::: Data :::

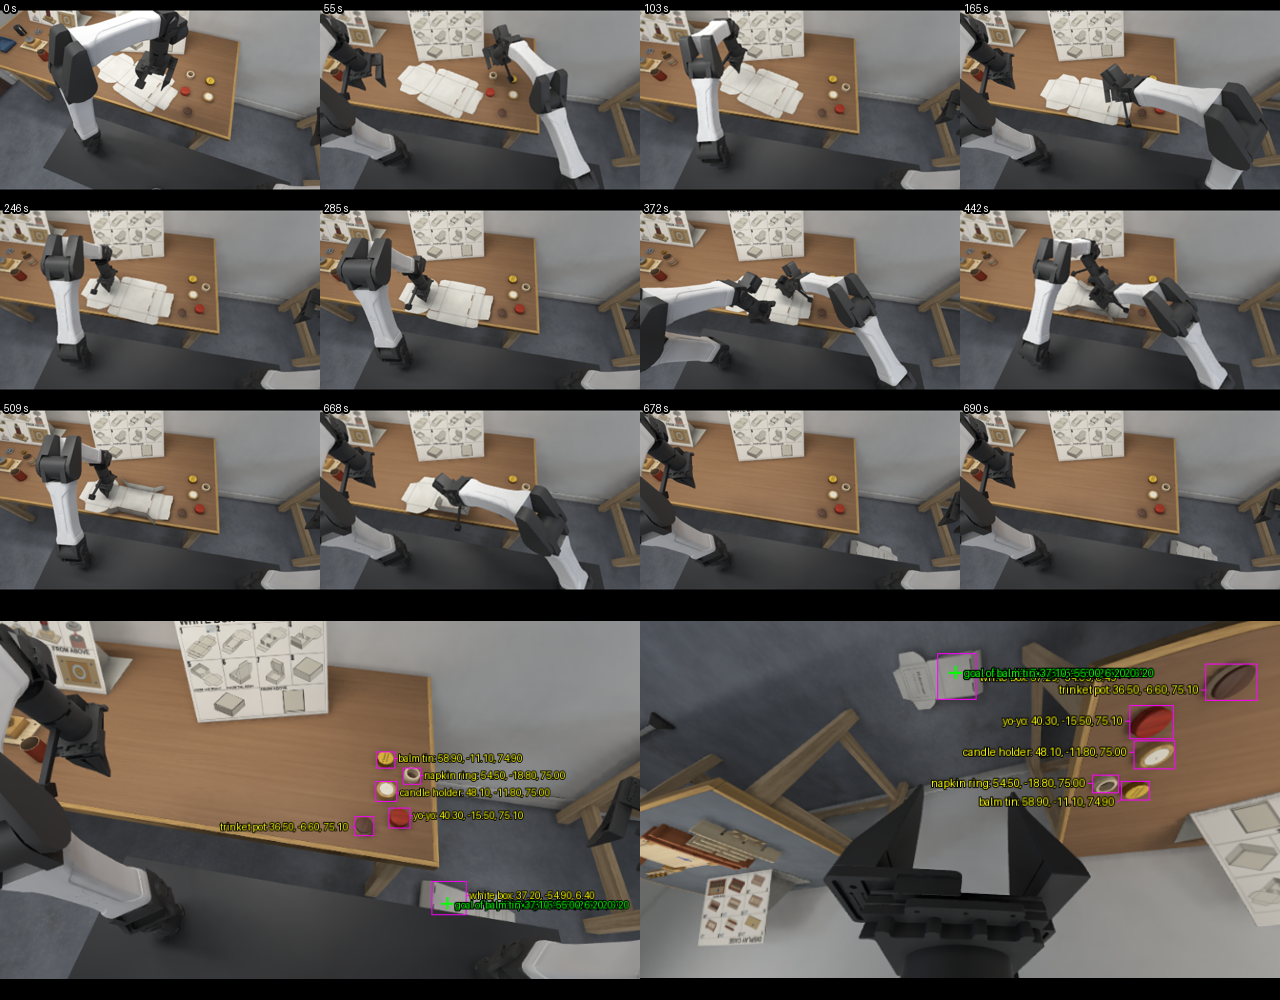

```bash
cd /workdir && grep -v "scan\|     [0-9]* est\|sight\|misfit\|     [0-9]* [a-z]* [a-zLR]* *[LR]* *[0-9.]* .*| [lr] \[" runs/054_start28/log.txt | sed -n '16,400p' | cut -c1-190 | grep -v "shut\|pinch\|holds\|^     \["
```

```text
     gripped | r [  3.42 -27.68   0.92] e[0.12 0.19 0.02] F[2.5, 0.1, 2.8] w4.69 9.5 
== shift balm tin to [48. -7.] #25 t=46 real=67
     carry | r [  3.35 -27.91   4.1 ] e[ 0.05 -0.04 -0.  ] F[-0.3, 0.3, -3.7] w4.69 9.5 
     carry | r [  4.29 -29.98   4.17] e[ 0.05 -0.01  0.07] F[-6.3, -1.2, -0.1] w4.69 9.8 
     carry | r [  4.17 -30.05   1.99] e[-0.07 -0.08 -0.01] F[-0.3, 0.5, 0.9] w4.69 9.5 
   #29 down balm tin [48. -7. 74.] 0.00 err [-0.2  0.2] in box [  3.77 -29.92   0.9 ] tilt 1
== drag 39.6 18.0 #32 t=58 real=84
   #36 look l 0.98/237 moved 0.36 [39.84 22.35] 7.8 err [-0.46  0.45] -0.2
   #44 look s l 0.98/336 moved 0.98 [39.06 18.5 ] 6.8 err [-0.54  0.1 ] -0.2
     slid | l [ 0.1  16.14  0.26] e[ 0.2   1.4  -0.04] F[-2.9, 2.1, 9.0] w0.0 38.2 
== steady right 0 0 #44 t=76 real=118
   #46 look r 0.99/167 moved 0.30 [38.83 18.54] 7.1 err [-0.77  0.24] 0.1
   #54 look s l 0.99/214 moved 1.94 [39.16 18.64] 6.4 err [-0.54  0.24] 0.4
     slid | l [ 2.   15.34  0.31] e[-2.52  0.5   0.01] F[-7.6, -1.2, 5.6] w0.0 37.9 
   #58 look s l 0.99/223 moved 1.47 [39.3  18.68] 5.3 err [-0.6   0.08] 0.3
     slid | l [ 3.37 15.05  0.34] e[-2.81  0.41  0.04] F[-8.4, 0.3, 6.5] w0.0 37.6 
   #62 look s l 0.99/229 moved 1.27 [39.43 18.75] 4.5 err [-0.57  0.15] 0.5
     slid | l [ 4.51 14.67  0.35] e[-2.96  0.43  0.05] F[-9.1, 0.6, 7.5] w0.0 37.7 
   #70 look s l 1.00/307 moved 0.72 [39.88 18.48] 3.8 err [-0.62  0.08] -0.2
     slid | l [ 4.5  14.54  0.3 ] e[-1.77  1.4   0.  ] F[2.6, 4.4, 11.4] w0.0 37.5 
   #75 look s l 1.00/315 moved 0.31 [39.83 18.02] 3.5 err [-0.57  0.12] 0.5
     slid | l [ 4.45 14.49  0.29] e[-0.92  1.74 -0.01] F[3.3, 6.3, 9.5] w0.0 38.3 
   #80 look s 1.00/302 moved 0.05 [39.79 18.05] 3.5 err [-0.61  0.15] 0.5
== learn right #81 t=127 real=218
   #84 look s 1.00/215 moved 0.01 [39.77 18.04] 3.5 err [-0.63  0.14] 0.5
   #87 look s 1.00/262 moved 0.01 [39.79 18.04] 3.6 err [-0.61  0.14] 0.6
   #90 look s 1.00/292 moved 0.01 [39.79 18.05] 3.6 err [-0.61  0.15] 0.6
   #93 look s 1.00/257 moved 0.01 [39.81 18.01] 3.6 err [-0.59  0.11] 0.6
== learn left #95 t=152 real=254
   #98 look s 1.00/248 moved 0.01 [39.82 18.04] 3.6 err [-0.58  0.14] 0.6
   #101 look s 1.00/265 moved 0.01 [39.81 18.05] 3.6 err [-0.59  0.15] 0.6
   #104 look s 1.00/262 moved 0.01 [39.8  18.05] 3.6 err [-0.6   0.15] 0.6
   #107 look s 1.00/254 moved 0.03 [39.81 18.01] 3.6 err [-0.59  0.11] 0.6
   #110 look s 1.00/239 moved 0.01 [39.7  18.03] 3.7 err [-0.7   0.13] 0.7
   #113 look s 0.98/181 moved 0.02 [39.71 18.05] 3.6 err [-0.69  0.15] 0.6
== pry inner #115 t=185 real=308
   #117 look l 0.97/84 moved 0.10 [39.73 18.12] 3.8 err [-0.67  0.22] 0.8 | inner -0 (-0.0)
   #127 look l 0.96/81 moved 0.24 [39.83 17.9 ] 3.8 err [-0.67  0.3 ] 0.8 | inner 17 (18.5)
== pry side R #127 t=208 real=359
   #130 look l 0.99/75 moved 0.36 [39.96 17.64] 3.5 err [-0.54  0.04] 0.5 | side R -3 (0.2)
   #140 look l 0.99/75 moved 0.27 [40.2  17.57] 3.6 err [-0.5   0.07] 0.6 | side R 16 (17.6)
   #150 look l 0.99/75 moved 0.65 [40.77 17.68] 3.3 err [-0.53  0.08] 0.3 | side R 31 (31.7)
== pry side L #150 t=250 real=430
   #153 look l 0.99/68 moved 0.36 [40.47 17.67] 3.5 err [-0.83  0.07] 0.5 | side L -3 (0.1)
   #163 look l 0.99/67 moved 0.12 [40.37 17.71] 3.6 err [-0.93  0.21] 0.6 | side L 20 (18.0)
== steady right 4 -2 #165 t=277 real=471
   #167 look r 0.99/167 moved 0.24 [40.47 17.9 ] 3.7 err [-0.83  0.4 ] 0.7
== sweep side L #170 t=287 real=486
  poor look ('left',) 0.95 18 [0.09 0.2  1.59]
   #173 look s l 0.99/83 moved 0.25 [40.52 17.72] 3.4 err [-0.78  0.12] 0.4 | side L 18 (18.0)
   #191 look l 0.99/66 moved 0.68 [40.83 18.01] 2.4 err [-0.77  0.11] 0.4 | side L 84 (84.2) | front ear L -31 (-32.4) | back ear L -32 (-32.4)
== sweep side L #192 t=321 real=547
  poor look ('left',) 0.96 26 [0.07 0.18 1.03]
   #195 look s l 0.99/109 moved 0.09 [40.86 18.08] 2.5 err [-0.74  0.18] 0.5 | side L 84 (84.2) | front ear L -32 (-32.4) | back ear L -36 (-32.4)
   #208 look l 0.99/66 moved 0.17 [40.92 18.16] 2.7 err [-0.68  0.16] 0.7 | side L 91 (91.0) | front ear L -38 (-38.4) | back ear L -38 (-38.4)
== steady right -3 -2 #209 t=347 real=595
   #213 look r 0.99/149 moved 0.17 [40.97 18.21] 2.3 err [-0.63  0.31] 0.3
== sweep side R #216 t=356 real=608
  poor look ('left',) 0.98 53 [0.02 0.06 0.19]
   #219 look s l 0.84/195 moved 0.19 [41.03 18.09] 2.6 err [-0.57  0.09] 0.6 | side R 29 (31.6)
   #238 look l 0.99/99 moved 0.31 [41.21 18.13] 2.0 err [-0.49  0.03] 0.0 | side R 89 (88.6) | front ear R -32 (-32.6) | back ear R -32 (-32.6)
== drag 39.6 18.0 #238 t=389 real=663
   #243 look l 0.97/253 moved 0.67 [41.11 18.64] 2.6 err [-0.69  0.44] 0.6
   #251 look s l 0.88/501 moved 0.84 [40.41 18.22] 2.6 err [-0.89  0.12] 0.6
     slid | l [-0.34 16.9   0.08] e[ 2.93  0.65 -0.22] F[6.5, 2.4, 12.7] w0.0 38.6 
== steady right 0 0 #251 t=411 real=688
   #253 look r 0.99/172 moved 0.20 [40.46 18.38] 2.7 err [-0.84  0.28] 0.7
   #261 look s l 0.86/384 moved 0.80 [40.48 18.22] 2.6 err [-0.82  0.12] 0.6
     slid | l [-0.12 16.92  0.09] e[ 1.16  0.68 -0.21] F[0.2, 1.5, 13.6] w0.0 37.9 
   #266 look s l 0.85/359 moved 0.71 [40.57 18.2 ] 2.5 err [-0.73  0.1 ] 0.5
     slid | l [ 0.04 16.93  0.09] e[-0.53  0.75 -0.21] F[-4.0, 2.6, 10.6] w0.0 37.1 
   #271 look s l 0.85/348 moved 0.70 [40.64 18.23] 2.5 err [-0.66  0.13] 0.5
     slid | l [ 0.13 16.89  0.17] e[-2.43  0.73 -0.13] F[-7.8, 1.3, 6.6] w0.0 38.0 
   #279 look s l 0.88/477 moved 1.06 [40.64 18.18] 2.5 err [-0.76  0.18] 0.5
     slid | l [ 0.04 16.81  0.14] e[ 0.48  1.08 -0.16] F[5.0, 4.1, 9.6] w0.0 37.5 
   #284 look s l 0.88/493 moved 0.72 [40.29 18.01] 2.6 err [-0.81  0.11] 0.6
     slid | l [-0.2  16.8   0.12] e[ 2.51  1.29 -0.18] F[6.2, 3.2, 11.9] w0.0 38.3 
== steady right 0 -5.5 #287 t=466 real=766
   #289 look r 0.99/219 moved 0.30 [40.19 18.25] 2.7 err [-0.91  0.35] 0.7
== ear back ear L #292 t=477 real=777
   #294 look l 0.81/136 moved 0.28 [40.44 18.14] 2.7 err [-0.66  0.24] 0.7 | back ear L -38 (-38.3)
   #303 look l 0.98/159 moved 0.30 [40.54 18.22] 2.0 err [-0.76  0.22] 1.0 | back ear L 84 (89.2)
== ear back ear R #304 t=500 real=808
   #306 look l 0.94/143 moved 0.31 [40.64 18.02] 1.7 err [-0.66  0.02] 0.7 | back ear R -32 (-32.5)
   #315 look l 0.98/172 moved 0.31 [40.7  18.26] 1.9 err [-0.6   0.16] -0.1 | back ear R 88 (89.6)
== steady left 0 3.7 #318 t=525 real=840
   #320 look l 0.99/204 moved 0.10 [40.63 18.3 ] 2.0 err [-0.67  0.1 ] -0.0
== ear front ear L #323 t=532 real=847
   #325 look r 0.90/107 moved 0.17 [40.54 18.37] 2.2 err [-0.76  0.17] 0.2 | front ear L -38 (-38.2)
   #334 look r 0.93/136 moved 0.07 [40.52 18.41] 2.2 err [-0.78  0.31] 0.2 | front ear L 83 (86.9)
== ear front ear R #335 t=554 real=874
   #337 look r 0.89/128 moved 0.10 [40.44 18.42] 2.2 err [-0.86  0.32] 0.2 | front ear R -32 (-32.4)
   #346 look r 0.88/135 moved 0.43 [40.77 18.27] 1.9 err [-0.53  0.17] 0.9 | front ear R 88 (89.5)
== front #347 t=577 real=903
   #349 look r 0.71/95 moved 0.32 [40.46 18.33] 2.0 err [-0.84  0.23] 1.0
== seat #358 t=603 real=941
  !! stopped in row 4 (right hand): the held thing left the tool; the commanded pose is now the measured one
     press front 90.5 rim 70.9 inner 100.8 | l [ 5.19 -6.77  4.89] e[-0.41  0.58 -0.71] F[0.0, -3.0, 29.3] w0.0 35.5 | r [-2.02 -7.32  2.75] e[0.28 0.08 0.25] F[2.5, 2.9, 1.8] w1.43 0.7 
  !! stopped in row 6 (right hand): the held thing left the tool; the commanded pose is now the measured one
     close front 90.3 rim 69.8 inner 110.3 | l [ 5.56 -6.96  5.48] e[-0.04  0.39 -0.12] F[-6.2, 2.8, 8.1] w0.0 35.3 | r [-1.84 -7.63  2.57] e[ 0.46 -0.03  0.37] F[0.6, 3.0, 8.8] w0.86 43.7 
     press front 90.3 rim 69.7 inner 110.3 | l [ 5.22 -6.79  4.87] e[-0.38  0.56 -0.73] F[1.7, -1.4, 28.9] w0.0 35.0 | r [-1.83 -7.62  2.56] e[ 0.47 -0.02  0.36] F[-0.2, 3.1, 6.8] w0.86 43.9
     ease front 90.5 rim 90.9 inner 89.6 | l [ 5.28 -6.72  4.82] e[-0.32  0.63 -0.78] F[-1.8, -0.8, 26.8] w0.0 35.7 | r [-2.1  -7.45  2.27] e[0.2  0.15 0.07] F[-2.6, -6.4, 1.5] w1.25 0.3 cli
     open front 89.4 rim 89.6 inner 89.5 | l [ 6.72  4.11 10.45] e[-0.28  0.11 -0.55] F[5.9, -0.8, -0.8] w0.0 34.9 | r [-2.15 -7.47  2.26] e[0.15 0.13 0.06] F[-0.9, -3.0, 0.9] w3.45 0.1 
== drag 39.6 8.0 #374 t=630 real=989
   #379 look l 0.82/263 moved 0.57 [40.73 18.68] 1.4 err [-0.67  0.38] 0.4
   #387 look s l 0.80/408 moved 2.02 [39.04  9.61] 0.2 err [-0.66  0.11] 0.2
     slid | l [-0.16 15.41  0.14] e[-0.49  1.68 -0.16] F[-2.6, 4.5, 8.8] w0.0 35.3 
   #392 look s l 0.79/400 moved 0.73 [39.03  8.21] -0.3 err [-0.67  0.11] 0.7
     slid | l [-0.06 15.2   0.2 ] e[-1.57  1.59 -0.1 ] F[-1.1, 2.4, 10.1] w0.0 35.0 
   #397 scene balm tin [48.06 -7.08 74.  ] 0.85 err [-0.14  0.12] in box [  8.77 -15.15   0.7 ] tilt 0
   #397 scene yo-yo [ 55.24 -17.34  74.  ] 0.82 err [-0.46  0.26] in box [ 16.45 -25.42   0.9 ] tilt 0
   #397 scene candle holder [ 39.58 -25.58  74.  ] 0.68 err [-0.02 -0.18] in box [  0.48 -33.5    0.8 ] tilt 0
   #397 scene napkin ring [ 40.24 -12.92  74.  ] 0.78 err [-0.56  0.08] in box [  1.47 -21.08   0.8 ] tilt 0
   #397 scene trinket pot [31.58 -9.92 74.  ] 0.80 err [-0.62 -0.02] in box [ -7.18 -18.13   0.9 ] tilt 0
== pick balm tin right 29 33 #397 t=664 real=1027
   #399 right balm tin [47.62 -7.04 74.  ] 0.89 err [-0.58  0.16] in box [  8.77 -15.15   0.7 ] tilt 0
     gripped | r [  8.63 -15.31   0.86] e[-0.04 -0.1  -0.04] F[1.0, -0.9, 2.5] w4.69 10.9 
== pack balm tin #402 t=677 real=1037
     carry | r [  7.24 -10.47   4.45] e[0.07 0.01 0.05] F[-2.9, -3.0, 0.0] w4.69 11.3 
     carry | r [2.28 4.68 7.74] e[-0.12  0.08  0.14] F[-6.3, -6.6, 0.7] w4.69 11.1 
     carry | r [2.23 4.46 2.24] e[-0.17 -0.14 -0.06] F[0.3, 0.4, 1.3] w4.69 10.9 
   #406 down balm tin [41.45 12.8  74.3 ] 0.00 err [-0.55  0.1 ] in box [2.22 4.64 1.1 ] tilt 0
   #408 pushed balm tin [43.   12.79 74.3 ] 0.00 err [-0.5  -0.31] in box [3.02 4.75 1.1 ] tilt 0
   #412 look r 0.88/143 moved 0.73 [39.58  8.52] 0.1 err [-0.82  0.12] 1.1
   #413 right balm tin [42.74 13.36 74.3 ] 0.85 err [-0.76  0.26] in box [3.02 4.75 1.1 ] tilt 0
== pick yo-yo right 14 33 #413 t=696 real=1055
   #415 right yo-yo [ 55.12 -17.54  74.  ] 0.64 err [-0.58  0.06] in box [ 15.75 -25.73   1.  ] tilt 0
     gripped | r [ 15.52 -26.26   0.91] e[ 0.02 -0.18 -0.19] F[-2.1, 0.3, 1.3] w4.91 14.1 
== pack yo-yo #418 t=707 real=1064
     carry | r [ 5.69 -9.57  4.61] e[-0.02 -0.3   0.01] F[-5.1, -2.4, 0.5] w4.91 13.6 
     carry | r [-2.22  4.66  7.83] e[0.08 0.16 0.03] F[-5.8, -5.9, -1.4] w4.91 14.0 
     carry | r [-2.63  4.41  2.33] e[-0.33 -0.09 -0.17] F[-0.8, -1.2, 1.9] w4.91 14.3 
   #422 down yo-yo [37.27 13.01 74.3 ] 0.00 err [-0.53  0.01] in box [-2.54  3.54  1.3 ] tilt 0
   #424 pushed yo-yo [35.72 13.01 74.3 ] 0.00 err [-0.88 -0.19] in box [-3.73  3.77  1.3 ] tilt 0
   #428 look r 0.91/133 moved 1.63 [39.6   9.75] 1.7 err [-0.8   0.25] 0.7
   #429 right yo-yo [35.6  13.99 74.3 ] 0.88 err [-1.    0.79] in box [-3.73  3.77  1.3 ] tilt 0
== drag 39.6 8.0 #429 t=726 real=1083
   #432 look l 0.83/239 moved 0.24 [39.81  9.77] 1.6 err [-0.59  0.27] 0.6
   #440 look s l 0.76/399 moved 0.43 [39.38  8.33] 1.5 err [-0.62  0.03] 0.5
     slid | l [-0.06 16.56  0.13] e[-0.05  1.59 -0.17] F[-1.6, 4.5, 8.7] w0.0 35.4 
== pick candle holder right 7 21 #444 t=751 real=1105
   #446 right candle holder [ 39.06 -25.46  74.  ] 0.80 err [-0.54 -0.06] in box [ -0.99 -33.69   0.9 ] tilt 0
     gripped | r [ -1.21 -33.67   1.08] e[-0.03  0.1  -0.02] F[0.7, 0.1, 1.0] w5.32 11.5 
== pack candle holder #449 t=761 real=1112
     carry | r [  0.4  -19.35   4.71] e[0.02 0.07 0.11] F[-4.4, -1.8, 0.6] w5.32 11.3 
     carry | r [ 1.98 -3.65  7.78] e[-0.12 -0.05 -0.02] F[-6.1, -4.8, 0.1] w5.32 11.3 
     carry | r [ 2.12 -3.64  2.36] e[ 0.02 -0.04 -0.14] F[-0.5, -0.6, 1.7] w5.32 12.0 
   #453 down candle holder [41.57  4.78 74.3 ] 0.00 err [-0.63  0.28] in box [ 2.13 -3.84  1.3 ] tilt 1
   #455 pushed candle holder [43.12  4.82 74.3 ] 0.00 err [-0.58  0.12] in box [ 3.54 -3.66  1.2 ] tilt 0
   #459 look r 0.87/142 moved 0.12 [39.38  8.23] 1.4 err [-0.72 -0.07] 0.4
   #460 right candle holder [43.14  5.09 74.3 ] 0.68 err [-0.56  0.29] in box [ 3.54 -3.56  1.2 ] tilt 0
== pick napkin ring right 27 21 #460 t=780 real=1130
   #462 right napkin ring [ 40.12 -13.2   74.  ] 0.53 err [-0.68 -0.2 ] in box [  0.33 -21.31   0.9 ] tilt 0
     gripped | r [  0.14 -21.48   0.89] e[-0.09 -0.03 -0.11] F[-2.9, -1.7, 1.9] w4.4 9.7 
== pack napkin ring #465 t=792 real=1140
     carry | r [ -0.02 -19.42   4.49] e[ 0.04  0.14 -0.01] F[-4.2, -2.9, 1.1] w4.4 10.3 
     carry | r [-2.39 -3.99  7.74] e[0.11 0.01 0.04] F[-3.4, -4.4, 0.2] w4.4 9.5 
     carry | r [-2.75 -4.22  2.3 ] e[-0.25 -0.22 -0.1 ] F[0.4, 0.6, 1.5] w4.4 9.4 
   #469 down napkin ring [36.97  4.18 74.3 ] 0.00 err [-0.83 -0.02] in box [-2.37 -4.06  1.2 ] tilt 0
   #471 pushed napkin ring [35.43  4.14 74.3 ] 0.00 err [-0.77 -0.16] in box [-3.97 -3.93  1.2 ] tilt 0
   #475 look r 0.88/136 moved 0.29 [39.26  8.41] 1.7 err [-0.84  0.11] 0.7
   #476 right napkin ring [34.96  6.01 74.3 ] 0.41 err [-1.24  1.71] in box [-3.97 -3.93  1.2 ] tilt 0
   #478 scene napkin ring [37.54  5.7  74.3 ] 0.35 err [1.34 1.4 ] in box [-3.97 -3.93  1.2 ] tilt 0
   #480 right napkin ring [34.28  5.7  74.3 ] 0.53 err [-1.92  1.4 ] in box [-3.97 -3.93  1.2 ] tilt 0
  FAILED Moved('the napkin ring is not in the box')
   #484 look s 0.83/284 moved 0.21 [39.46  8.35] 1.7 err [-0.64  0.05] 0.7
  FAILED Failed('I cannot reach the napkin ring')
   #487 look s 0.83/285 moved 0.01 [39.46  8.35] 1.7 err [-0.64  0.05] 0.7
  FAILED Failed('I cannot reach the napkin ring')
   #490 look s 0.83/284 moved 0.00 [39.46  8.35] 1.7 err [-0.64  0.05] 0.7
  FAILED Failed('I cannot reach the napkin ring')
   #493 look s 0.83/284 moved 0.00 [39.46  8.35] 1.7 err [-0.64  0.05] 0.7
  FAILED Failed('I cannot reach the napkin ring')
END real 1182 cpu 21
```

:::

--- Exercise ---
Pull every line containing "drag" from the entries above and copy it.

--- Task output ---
== drag 39.6 18.0 #32 t=58 real=84
== drag 39.6 18.0 #238 t=389 real=663
== drag 39.6 8.0 #374 t=630 real=989
== drag 39.6 8.0 #429 t=726 real=1083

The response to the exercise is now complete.